We often apologize for everything but never for the right things. There is this idea that being a nice person requires you to say “I’m sorry” a lot. When we constantly say “I’m sorry,” we are inviting people to think we should be or need to be sorry for something. Very often the people who are saying “I’m sorry” most frequently are those who feel the least amount of respect.

Instead of saying “I’m sorry,” say “thank you.” When you start to communicate appreciation you will improve confidence in yourself. For many of us, we were not even aware of the frequency we texted, emailed, or verbalized “I’m sorry” until reading this. Now it is on your mind.

It is possible to be both confident and kind. It is possible to be kind to yourself, implement self-care, and still be kind to others. It is all about how we communicate. Replacing the language you use will shift the way you think not only about yourself but your relationships as well.
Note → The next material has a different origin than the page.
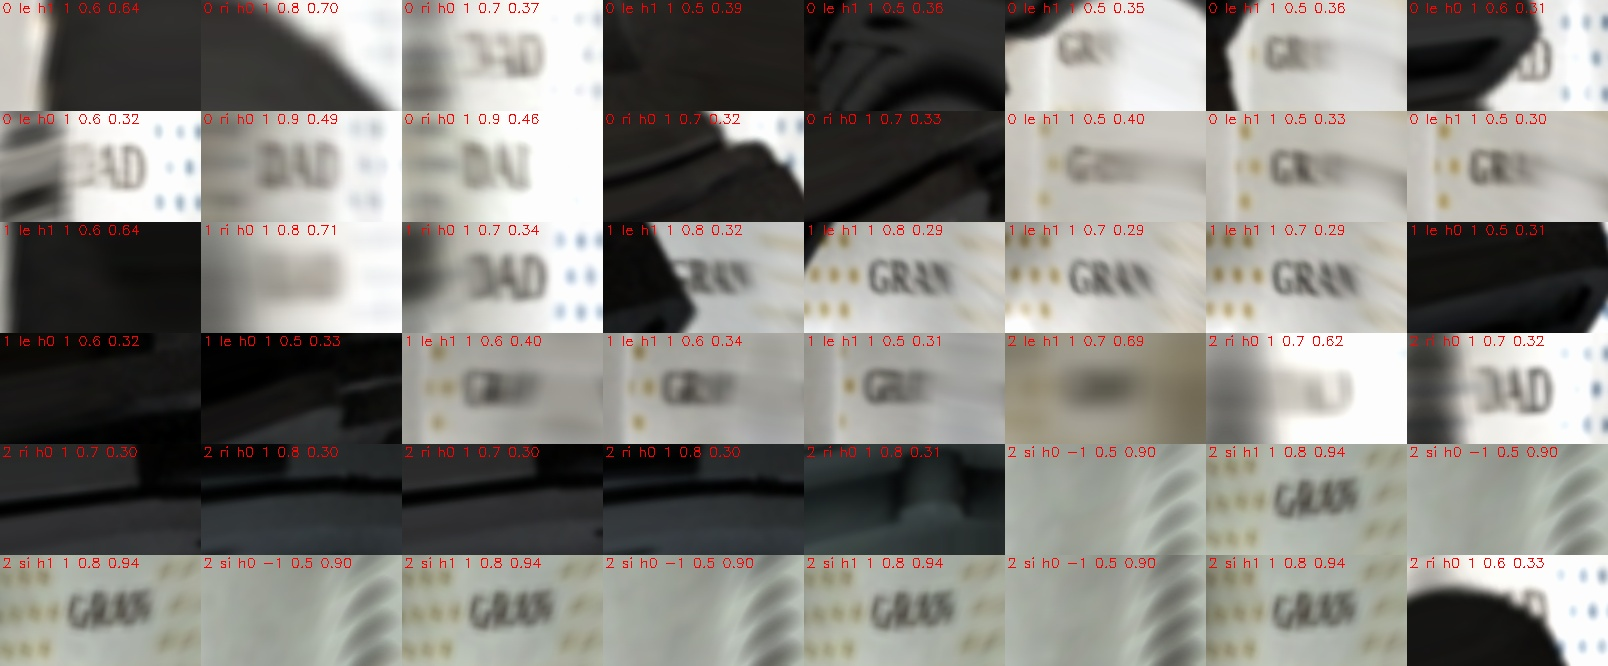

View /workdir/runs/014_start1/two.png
The people you previously said “I’m sorry” to, those who were hearing the negativity, are now able to receive gratitude and experience the appreciation and positivity you can offer. How you communicate with others will start to be straight forward and more genuine.

As you transition from “I am sorry” to “Thank you,” you will start to feel a sense of empowerment. The change in language will directly influence what you feel and the actions you take. Over time you will stop seeking approval and reassurance through apologies and start to give to yourself. The self-blame will be reduced and the acceptance will be increased.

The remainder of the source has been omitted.